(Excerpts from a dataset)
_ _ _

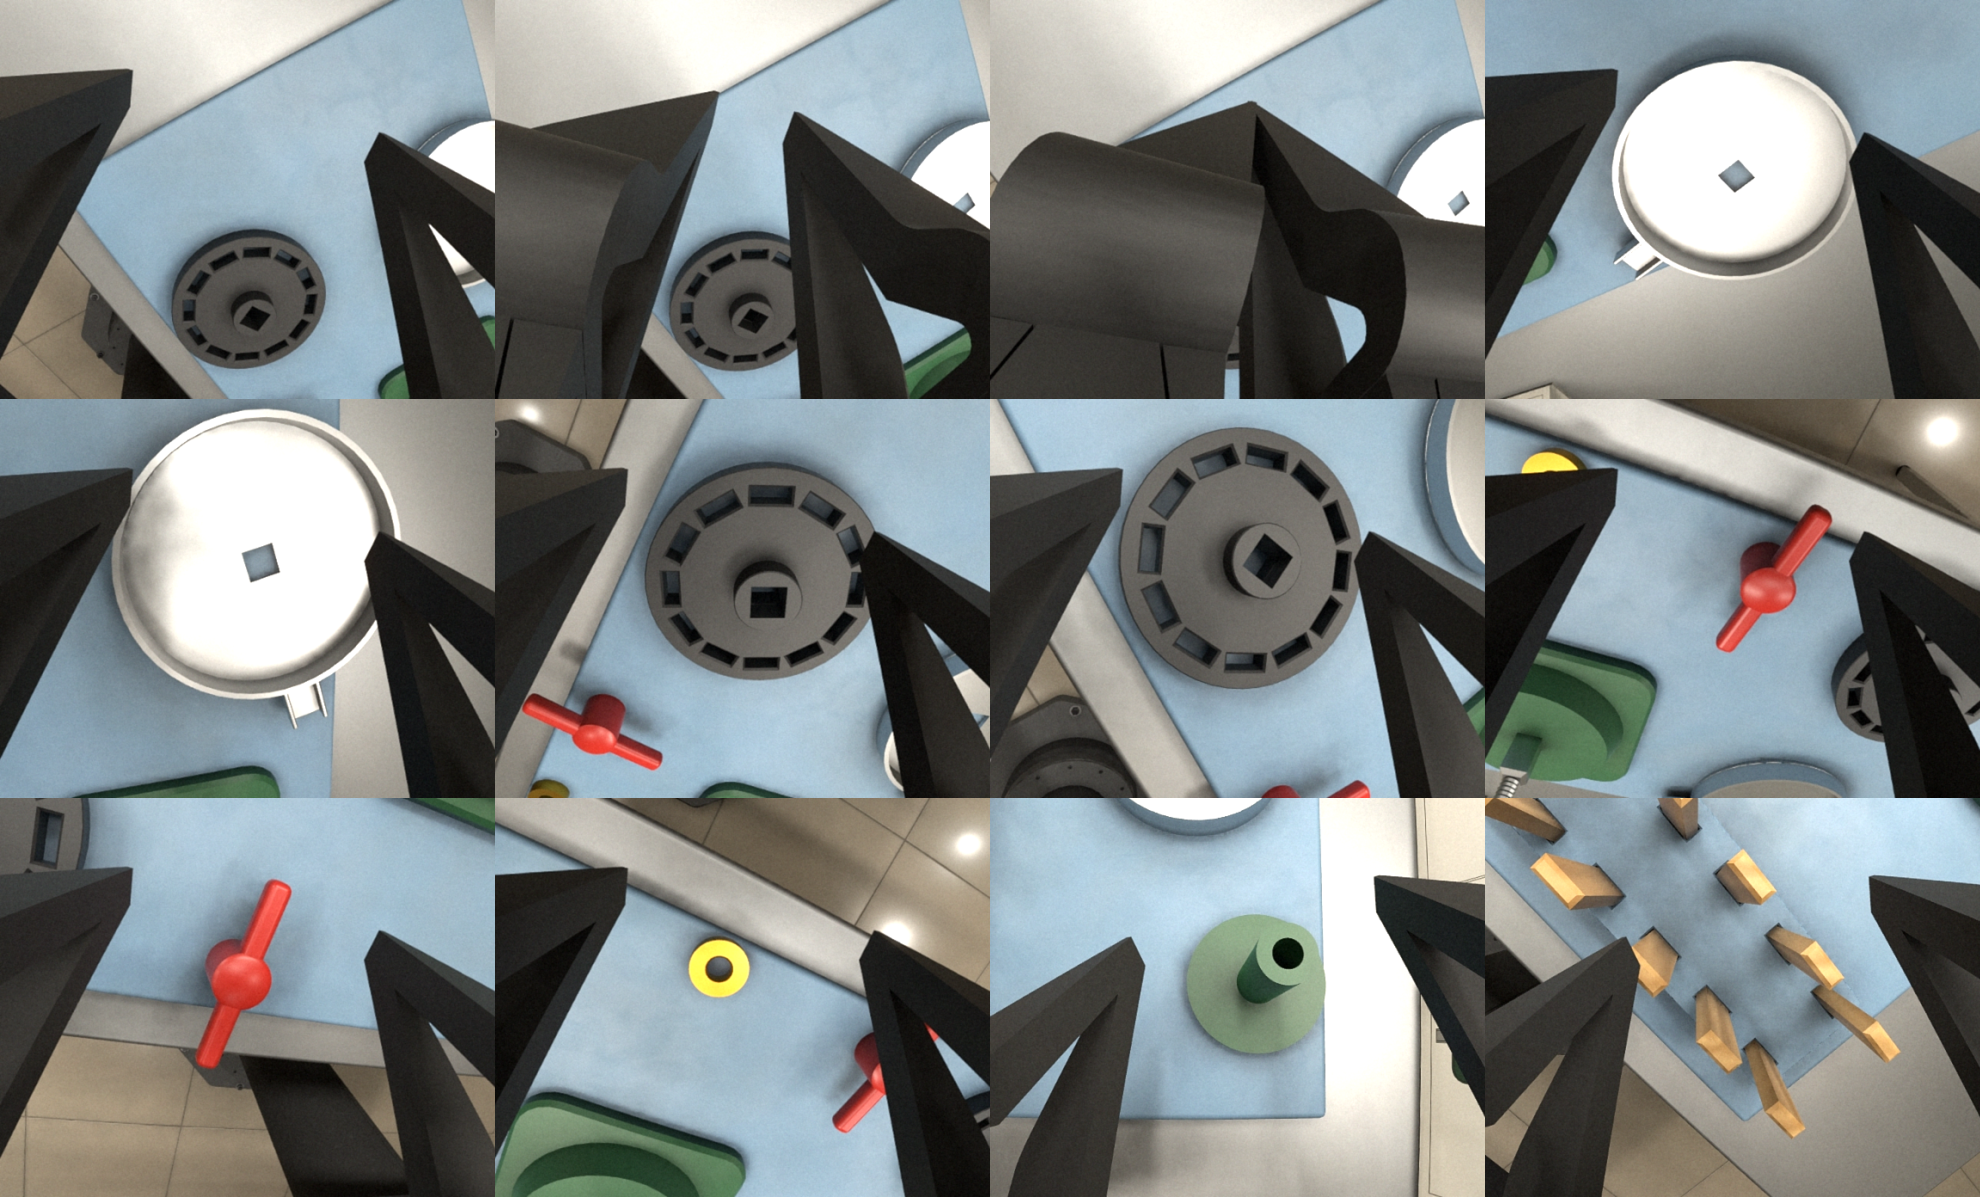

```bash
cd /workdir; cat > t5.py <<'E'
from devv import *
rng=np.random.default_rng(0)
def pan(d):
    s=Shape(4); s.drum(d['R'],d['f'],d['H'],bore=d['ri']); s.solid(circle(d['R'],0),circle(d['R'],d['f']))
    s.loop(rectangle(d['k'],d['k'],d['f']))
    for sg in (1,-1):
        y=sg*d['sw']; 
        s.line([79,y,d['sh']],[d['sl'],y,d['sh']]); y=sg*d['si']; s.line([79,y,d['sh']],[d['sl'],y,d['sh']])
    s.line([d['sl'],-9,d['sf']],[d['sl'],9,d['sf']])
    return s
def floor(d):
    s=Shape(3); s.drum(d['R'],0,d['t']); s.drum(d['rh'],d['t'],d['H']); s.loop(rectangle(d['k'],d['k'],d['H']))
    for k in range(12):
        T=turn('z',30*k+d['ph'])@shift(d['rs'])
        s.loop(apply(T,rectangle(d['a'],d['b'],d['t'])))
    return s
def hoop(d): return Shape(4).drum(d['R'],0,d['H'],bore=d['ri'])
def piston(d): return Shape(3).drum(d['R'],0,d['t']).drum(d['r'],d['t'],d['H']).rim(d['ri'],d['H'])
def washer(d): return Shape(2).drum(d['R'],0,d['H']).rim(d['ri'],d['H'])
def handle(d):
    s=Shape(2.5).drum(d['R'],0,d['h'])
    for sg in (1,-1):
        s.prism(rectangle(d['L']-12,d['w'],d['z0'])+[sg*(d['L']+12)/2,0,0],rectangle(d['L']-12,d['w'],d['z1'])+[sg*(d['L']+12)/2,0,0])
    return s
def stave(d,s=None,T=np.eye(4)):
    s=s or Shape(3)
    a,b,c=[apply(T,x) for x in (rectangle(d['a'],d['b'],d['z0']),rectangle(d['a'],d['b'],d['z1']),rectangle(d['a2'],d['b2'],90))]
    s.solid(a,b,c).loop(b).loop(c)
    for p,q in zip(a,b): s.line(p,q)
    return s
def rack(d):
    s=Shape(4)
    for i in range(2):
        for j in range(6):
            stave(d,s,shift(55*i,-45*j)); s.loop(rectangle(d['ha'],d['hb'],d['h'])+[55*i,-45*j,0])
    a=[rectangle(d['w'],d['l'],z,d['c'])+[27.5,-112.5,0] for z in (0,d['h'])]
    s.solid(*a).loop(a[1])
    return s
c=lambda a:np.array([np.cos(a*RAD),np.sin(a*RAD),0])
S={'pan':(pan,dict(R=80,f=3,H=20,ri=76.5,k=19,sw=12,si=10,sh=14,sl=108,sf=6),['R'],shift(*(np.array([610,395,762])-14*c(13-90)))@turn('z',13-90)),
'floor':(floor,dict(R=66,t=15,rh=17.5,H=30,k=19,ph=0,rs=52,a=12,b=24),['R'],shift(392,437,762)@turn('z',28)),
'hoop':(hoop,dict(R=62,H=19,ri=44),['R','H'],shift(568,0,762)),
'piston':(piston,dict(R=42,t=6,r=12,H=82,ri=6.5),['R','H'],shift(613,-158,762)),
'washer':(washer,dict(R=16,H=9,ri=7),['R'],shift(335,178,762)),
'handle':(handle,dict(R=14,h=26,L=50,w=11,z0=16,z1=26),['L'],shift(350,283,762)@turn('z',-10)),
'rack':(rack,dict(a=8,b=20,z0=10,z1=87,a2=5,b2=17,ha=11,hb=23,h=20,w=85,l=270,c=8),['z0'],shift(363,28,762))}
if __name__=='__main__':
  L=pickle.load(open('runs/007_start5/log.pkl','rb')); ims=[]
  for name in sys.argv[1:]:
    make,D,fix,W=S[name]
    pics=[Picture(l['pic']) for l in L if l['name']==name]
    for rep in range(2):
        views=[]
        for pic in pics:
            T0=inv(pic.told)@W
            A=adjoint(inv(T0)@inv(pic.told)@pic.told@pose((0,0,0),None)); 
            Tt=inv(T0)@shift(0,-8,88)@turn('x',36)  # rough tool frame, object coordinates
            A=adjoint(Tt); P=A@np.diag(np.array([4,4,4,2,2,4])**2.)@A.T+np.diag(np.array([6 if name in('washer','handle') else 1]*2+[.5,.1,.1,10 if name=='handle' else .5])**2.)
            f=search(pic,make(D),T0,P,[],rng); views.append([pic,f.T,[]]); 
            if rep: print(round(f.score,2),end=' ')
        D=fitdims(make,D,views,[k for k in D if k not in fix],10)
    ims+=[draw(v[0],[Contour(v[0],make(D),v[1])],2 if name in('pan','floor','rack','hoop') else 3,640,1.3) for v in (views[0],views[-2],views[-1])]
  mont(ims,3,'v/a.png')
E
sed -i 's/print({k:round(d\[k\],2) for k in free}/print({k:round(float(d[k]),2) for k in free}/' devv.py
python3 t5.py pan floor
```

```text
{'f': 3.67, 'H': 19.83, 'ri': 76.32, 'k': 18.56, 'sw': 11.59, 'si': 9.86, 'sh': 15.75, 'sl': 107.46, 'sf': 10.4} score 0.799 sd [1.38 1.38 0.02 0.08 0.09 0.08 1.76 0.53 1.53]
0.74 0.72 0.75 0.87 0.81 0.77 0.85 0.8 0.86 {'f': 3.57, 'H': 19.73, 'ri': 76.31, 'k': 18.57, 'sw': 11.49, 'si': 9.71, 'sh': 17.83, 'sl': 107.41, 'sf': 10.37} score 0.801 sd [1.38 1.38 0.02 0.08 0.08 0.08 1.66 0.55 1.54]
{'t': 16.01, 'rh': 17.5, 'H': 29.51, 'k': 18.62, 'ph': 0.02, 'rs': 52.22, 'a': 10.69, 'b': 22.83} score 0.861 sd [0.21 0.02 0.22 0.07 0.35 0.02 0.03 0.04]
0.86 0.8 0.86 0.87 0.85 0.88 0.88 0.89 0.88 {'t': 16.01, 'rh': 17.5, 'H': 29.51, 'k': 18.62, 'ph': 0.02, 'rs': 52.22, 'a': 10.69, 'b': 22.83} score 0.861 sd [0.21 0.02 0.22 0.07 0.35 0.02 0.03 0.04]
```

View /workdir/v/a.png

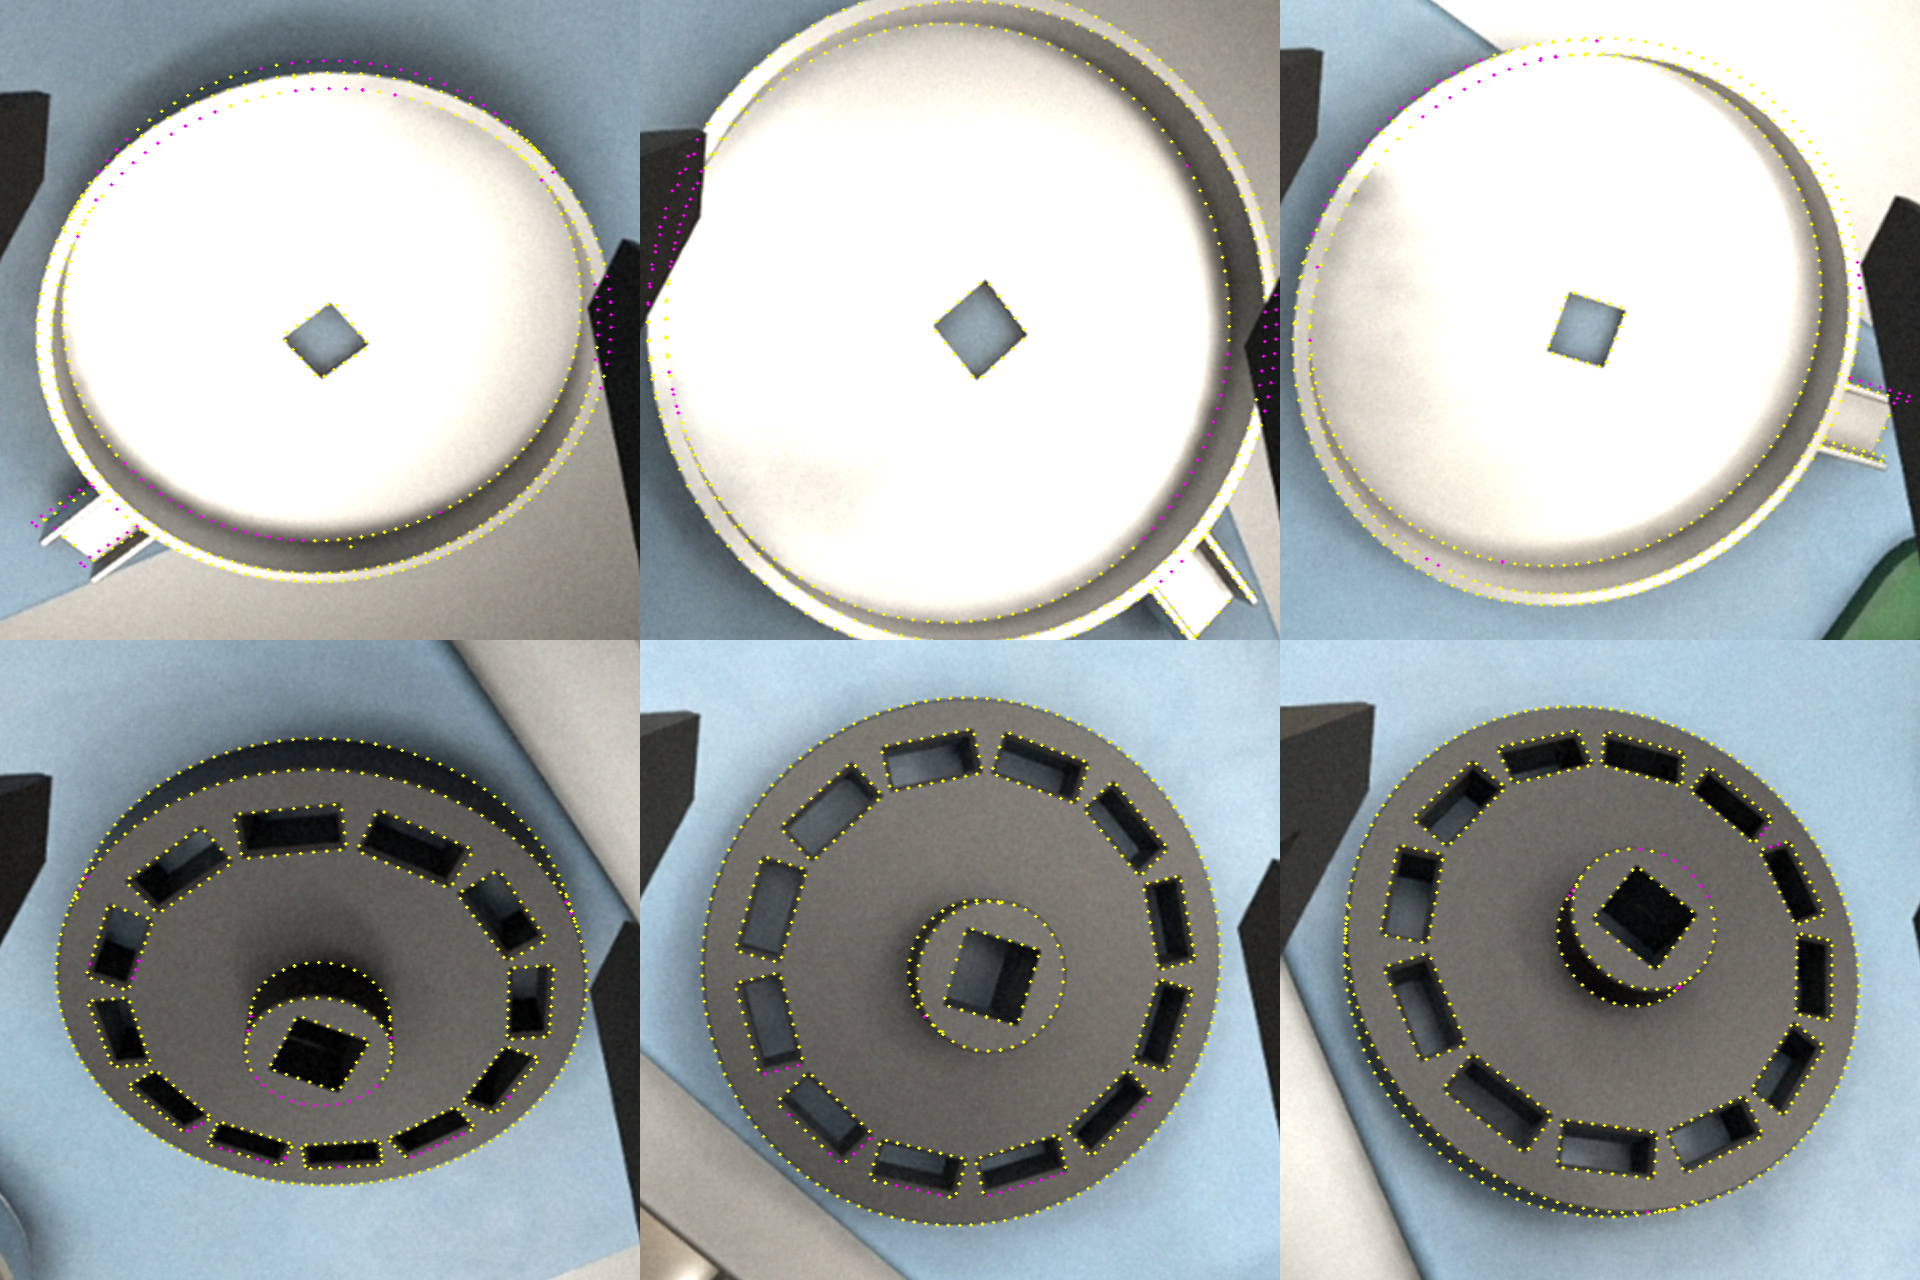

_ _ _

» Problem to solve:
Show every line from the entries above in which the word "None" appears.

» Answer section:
def stave(d,s=None,T=np.eye(4)):
            A=adjoint(inv(T0)@inv(pic.told)@pic.told@pose((0,0,0),None)); 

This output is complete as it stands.